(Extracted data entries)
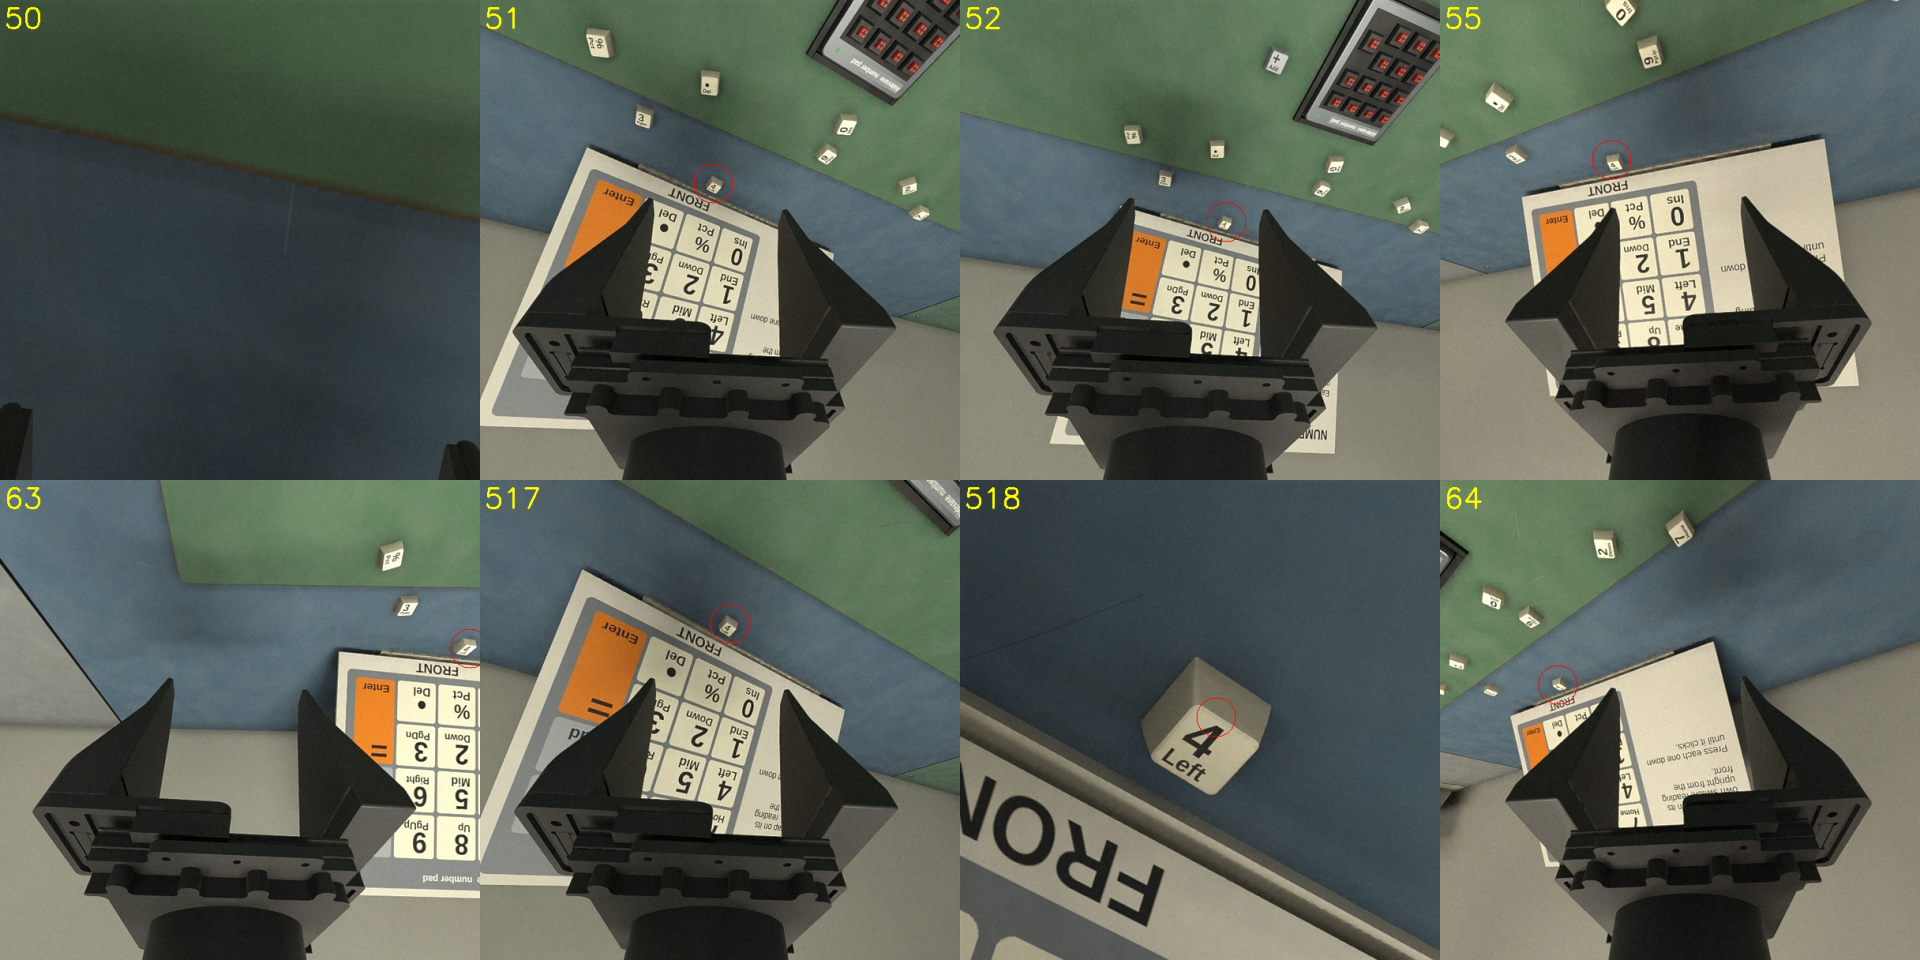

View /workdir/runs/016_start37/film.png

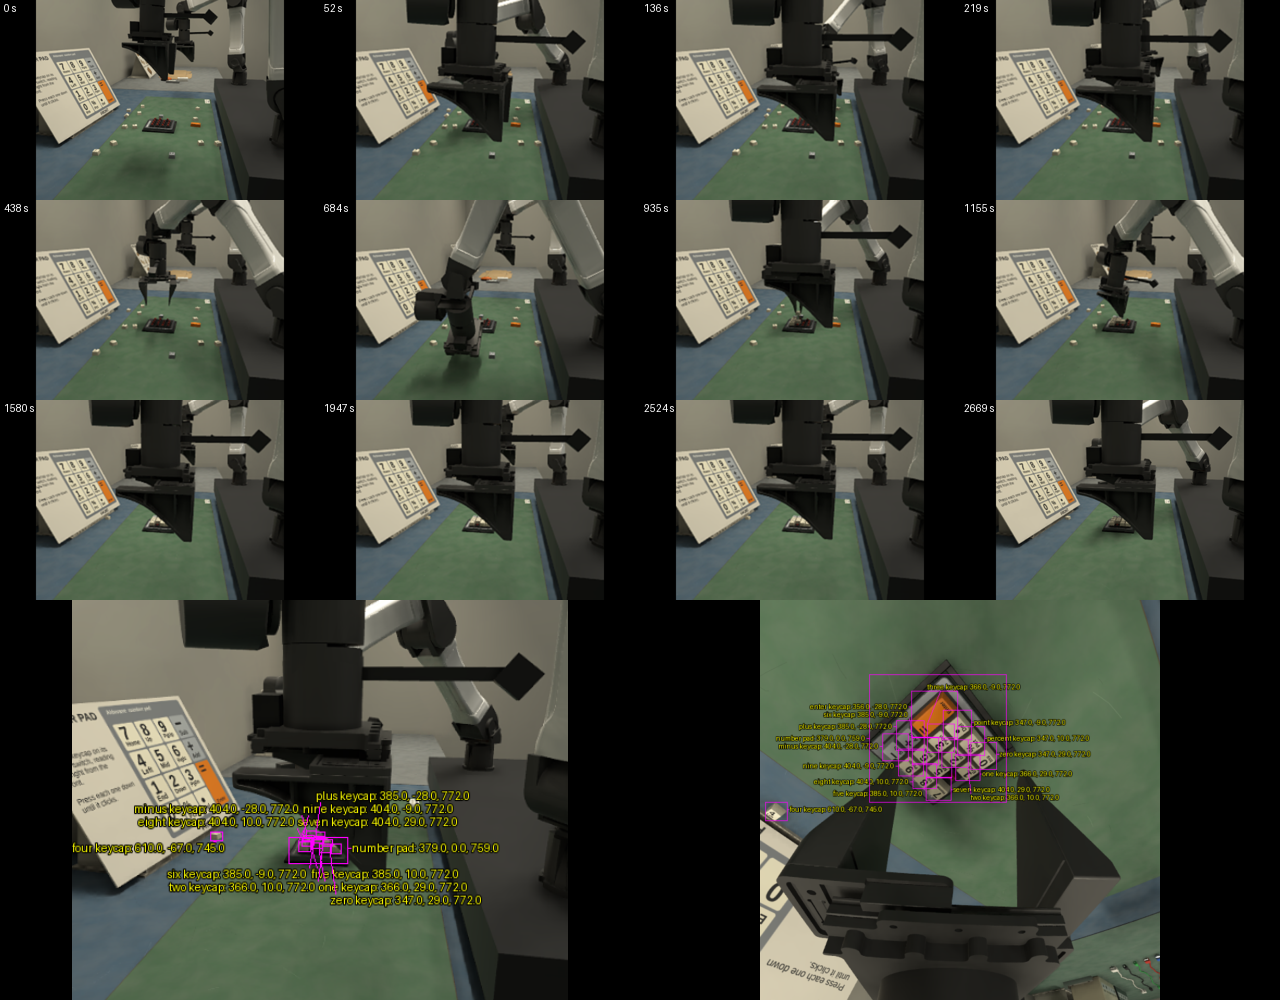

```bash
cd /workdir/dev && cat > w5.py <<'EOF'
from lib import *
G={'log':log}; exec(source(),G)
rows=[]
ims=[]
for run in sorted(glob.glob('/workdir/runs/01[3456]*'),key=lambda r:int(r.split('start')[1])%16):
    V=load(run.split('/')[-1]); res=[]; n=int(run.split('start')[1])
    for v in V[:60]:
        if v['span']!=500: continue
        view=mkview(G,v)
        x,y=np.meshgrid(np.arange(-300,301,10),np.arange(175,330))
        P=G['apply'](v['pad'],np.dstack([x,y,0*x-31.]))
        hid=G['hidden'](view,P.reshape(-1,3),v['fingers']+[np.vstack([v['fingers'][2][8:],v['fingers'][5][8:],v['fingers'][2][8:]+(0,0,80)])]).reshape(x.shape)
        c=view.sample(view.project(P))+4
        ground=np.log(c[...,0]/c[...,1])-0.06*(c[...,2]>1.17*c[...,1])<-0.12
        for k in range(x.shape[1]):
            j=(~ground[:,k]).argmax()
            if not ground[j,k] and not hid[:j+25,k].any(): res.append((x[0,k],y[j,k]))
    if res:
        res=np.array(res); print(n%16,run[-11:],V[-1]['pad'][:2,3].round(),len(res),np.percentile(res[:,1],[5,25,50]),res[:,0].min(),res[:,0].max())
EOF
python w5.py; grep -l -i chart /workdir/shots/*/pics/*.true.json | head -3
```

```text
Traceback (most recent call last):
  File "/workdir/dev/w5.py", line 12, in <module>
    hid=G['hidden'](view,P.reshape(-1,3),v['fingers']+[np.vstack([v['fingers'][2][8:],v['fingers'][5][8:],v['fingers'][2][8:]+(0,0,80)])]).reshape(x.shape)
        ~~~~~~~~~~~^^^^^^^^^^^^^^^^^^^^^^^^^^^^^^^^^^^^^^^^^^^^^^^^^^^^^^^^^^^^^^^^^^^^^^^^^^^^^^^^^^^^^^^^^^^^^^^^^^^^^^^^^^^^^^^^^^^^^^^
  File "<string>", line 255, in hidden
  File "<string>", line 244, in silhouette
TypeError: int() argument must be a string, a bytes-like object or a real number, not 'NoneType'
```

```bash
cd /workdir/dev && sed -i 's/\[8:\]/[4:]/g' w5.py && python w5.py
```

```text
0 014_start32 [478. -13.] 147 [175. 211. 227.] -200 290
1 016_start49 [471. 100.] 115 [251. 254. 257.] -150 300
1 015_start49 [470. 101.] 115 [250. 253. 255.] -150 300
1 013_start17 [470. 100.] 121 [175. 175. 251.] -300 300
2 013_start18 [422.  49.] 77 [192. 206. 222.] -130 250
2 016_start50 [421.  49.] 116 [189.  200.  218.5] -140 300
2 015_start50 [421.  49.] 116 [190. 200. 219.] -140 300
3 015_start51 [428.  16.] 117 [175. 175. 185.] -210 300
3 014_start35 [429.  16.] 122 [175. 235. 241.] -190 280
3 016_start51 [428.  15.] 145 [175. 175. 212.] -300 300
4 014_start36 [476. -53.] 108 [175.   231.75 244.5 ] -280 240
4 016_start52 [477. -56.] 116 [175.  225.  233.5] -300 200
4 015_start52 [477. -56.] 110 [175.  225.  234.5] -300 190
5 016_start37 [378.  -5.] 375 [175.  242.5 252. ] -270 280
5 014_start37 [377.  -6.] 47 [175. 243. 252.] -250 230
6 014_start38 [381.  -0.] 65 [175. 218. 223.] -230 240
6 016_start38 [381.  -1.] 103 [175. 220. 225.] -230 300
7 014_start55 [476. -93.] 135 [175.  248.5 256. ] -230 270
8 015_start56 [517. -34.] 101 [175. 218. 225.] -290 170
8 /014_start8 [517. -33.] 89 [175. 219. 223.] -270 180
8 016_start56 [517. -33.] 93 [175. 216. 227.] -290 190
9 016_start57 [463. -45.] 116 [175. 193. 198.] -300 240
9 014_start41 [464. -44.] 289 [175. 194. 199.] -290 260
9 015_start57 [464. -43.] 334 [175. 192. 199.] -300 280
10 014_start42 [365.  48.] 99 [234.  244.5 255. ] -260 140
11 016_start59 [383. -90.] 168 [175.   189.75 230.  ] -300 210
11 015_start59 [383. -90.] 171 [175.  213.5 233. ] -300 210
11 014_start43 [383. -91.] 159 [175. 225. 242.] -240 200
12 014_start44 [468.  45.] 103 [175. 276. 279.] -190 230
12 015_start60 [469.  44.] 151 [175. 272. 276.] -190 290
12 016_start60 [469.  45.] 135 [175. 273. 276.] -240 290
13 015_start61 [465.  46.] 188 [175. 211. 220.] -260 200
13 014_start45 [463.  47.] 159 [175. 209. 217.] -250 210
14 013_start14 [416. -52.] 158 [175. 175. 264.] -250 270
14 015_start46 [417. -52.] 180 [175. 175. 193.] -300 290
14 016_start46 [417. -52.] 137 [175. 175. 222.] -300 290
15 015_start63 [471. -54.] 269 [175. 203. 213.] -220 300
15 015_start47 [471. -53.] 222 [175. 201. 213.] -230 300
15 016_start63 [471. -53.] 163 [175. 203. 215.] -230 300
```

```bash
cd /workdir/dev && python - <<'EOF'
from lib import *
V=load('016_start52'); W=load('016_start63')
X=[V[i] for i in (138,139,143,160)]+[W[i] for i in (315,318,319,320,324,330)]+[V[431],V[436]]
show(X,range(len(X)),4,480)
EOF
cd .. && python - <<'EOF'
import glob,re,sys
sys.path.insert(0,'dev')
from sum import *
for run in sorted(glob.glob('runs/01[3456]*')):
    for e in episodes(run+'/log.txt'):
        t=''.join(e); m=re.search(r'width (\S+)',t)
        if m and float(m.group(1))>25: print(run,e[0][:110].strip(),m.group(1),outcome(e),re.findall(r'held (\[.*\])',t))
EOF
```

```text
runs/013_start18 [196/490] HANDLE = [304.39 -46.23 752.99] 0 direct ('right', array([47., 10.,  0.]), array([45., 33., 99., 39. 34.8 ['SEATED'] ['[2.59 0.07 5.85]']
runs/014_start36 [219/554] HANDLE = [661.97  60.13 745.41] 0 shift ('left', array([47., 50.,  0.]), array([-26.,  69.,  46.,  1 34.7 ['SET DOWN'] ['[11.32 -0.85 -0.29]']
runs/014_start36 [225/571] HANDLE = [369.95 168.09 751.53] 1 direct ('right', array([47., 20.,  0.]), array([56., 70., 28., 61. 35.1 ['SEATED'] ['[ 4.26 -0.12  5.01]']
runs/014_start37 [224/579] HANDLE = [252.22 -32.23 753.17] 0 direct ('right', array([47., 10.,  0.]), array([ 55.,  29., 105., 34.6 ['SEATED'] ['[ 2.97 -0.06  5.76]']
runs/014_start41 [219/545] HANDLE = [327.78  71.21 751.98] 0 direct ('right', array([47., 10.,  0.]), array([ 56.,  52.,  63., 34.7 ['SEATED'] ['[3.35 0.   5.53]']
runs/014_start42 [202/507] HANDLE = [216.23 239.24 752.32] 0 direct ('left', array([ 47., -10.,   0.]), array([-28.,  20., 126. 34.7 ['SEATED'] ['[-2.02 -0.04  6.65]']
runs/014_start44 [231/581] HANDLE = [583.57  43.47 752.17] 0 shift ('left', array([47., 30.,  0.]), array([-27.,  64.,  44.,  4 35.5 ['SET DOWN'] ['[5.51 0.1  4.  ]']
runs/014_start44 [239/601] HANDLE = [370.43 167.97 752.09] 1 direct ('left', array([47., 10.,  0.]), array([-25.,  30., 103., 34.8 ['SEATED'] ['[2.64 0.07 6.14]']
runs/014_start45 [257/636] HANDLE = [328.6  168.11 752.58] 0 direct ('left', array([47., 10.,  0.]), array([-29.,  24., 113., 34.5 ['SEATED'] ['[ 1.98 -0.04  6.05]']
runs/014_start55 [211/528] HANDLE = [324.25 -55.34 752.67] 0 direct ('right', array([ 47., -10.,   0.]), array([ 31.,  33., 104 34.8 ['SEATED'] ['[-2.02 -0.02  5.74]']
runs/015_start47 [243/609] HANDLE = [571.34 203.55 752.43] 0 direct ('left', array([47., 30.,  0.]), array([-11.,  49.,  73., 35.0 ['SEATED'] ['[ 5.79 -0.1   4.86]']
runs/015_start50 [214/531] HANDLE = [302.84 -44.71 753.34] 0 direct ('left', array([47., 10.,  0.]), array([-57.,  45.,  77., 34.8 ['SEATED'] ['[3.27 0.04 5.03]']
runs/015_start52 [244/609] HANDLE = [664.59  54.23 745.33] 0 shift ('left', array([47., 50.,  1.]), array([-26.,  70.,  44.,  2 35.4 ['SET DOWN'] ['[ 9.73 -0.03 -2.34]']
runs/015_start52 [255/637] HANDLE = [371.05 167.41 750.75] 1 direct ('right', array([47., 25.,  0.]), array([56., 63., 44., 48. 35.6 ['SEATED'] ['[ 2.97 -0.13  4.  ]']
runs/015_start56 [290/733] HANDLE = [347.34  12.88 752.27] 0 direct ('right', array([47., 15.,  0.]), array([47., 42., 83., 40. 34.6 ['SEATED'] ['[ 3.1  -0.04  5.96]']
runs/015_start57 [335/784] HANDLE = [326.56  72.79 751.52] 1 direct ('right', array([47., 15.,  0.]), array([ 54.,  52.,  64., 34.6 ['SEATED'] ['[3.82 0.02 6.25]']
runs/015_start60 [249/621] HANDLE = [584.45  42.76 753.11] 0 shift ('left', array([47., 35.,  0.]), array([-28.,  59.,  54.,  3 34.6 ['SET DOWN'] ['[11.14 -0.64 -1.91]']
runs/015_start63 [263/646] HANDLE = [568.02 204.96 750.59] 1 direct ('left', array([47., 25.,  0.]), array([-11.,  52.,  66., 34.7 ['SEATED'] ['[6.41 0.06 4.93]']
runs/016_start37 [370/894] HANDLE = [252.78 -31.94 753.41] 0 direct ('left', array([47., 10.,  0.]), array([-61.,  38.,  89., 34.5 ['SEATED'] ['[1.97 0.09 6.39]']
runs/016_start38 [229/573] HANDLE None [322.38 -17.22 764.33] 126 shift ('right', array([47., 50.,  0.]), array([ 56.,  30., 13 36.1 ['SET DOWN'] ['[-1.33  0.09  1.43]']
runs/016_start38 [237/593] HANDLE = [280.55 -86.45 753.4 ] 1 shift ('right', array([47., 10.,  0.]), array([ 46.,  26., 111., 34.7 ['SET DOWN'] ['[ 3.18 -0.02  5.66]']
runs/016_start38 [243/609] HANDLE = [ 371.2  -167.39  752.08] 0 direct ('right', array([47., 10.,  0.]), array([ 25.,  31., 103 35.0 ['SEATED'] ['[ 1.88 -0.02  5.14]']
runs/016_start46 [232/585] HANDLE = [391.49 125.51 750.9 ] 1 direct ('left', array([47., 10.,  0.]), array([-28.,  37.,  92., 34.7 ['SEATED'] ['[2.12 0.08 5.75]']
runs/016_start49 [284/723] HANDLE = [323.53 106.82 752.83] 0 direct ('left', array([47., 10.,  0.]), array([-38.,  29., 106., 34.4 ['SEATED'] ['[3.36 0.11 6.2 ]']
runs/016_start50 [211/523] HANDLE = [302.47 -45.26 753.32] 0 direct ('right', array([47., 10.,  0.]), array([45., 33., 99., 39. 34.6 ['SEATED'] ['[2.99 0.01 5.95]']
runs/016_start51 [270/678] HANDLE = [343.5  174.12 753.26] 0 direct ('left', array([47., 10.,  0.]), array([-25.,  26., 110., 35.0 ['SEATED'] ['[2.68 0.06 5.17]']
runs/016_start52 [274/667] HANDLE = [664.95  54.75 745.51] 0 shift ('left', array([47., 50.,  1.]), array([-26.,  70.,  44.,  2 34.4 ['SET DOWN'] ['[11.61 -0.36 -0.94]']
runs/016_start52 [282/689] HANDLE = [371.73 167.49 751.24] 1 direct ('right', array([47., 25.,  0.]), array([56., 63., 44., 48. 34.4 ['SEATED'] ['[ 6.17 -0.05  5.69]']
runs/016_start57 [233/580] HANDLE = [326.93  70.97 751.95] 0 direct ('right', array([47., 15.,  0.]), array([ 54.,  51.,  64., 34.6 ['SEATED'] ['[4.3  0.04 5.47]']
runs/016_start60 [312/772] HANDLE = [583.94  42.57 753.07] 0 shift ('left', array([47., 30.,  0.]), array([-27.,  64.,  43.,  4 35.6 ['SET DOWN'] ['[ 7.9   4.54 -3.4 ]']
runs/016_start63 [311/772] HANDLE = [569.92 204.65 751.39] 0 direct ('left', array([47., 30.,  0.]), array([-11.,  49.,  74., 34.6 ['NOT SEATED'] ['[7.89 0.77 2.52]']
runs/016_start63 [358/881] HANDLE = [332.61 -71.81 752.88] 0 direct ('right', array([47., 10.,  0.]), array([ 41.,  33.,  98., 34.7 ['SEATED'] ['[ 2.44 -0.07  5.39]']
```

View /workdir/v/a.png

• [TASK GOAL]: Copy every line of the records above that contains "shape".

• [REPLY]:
        hid=G['hidden'](view,P.reshape(-1,3),v['fingers']+[np.vstack([v['fingers'][2][8:],v['fingers'][5][8:],v['fingers'][2][8:]+(0,0,80)])]).reshape(x.shape)
        for k in range(x.shape[1]):
    hid=G['hidden'](view,P.reshape(-1,3),v['fingers']+[np.vstack([v['fingers'][2][8:],v['fingers'][5][8:],v['fingers'][2][8:]+(0,0,80)])]).reshape(x.shape)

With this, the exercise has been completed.